Assistant Dean Joseph W. Gardella said last night that the Committee selecting the Gay Lecturer, who must receive Corporation approval, was unsure of Reuther's "qualifications." Gardella added that he and Dean George P. Berry then decided that Reuther "would be wholly inappropriate for a number of reasons," but he did not elaborate.
However, another member of the Committee, which is chaired by Gardella, disclosed that "the Committee was of the opinion that Reuther was a proper candidate for the Gay Lectureship." He added that the group then submitted his name to Berry, who decided that although the labor leader would be interesting for the students, he would not be suitable for the post of Gay Lecturer.

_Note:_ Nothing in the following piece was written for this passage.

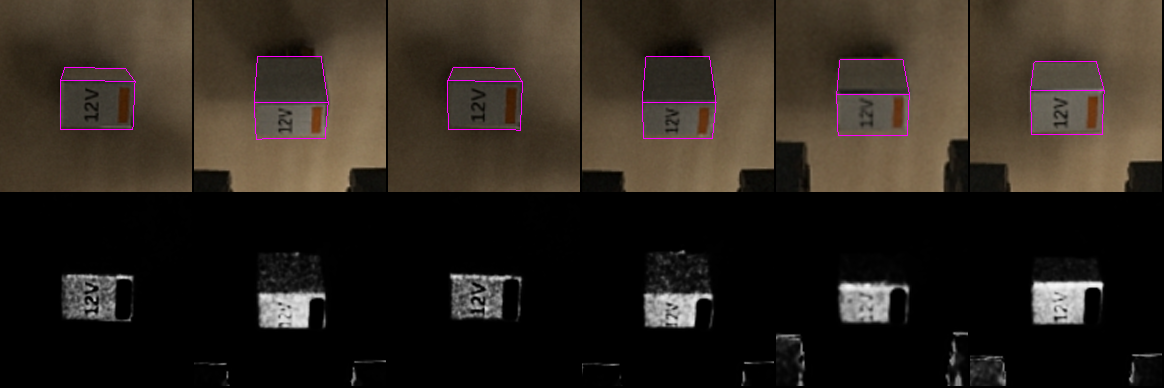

Student opinion was in favor of inviting Reuther to deliver the annual series, given last year by Supreme Court Justice Felix Frankfurter, the Committee member continued, and this may have been a factor in the decision of the Department of Preventive Medicine in asking him.
According to Gardella, Reuther, if he accepts the invitation, will probably speak on "how labor regards medicine," and what labor expects of the medical profession. Earlier this year, one of the medical advisers of the AFL-CIO lectured at the Medical School on the health program set up for UAW members in Detroit.
Reuther will most likely reply to the offer within a week. The former President of the United Auto Workers gave a lecture series in the fall on the problems of labor in American at Yale, where he was received by the student body with mixed reactions.